In light of recent developments it would be a good idea to sketch a picture of the known Iranian threat groups. I used the information made available by MITRE ATT&CK.
Group5 is a threat group with a suspected Iranian nexus, though this attribution is not definite. The group has targeted individuals connected to the Syrian opposition via spearphishing and watering holes, normally using Syrian and Iranian themes. Group5 has used two commonly available remote access tools (RATs), njRAT and NanoCore, as well as an Android RAT, DroidJack.

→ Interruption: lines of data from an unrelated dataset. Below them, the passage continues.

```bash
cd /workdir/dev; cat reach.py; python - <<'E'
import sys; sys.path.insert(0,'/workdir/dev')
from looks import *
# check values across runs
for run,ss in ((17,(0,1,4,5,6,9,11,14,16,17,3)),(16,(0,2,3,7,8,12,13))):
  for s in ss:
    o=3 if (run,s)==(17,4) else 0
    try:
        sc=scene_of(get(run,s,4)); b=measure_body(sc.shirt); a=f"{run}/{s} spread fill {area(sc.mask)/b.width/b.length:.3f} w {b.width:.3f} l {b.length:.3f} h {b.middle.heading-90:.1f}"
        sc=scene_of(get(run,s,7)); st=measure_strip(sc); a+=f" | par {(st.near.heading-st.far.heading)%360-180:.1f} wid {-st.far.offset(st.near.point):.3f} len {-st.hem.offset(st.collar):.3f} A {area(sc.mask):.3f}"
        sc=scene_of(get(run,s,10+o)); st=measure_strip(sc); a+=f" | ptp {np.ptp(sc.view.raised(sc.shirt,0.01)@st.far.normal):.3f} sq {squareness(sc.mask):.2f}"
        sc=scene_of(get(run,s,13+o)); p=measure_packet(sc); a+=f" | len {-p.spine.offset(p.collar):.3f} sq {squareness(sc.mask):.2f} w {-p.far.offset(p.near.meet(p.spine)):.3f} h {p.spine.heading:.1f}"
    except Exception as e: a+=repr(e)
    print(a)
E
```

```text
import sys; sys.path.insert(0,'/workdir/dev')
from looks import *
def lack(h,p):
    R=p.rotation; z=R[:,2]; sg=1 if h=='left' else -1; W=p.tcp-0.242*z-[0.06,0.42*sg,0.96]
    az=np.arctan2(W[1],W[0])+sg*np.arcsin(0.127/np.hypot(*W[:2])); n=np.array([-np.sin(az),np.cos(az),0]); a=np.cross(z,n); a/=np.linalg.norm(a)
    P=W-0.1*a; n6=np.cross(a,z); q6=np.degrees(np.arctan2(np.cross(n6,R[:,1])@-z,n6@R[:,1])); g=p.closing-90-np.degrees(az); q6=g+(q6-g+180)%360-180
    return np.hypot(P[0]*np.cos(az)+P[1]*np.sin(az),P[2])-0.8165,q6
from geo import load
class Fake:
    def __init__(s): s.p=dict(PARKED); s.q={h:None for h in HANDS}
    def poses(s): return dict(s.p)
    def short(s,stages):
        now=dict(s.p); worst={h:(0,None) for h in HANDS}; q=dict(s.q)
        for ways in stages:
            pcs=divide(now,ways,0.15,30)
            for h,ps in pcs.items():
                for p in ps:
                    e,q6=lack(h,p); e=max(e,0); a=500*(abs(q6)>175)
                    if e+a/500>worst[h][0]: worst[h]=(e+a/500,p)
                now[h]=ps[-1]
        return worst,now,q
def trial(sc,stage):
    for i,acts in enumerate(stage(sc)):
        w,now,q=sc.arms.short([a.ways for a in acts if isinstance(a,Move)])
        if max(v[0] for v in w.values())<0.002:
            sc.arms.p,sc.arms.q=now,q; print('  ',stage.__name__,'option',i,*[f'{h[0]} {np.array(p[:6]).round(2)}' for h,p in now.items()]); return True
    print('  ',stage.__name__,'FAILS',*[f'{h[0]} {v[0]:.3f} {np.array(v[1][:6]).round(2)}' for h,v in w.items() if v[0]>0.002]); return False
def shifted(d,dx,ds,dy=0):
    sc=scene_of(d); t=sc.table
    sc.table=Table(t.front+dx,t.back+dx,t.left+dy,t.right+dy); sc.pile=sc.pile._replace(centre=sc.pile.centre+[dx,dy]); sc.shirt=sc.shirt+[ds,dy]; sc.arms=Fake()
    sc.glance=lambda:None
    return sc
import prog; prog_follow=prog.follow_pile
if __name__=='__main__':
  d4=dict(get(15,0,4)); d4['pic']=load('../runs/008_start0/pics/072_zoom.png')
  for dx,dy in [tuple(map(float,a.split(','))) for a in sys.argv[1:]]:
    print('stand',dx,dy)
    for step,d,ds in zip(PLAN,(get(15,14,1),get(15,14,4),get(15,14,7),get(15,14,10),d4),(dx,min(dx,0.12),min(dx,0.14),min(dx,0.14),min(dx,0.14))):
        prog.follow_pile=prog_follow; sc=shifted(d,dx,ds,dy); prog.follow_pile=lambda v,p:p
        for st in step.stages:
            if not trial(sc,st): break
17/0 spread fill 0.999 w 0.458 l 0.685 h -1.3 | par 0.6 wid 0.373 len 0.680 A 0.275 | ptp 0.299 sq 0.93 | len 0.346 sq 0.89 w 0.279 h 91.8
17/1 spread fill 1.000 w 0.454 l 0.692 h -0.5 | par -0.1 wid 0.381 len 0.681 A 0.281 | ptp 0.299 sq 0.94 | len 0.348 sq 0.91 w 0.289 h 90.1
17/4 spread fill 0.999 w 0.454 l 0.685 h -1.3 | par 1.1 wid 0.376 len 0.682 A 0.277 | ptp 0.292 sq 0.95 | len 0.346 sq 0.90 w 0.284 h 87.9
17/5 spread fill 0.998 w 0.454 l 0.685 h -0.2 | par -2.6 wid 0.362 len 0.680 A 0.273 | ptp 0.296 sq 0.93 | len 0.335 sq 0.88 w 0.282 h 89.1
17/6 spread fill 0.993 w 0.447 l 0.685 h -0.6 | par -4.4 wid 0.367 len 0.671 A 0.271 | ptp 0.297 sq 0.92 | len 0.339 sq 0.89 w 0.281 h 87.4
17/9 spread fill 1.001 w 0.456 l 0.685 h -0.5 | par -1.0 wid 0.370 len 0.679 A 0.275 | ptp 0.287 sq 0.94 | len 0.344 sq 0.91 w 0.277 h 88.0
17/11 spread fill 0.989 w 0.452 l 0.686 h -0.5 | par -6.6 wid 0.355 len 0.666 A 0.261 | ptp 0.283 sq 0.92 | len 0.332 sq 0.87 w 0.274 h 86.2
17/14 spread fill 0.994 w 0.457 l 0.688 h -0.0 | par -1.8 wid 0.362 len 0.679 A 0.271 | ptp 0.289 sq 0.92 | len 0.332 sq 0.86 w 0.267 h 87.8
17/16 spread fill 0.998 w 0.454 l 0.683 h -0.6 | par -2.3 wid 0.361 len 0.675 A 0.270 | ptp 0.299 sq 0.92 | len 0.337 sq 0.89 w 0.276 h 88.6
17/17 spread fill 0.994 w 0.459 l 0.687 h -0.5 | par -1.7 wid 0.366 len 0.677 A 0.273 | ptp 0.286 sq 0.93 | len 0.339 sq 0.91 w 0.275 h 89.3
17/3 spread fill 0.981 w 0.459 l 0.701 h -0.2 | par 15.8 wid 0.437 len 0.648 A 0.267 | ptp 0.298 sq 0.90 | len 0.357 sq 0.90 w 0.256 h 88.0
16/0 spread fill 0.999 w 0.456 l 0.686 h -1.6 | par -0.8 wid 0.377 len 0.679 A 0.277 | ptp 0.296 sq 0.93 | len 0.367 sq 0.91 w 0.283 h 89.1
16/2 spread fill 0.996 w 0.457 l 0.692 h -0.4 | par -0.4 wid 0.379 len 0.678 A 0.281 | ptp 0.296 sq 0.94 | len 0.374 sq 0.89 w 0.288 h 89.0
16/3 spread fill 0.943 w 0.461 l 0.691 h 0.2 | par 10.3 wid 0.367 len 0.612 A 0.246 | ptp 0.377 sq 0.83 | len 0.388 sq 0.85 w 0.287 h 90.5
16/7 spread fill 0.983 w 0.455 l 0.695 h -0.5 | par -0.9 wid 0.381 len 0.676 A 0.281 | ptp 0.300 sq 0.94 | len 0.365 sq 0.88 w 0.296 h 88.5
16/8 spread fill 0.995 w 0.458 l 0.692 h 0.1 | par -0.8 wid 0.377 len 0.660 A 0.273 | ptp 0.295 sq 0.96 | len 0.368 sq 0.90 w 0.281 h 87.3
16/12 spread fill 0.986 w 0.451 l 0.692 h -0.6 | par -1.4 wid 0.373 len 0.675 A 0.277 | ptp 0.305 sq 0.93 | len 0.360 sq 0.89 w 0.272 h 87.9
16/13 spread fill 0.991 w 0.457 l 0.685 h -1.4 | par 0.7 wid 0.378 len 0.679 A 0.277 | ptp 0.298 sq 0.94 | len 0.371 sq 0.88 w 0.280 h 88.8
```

OilRig or APT34 is a suspected Iranian threat group that has targeted Middle Eastern and international victims since at least 2014. The group has targeted a variety of industries, including financial, government, energy, chemical, and telecommunications, and has largely focused its operations within the Middle East. It appears the group carries out supply chain attacks, leveraging the trust relationship between organizations to attack their primary targets.
Charming Kitten is an Iranian cyber espionage group that has been active since approximately 2014. They appear to focus on targeting individuals of interest to Iran who work in academic research, human rights, and media, with most victims having been located in Iran, the US, Israel, and the UK. Charming Kitten usually tries to access private email and Facebook accounts, and sometimes establishes a foothold on victim computers as a secondary objective. The group’s TTPs overlap extensively with another group, Magic Hound, resulting in reporting that may not distinguish between the two groups’ activities.
APT33 is a suspected Iranian threat group that has carried out operations since at least 2013. The group has targeted organizations across multiple industries in the United States, Saudi Arabia, and South Korea, with a particular interest in the aviation and energy sectors.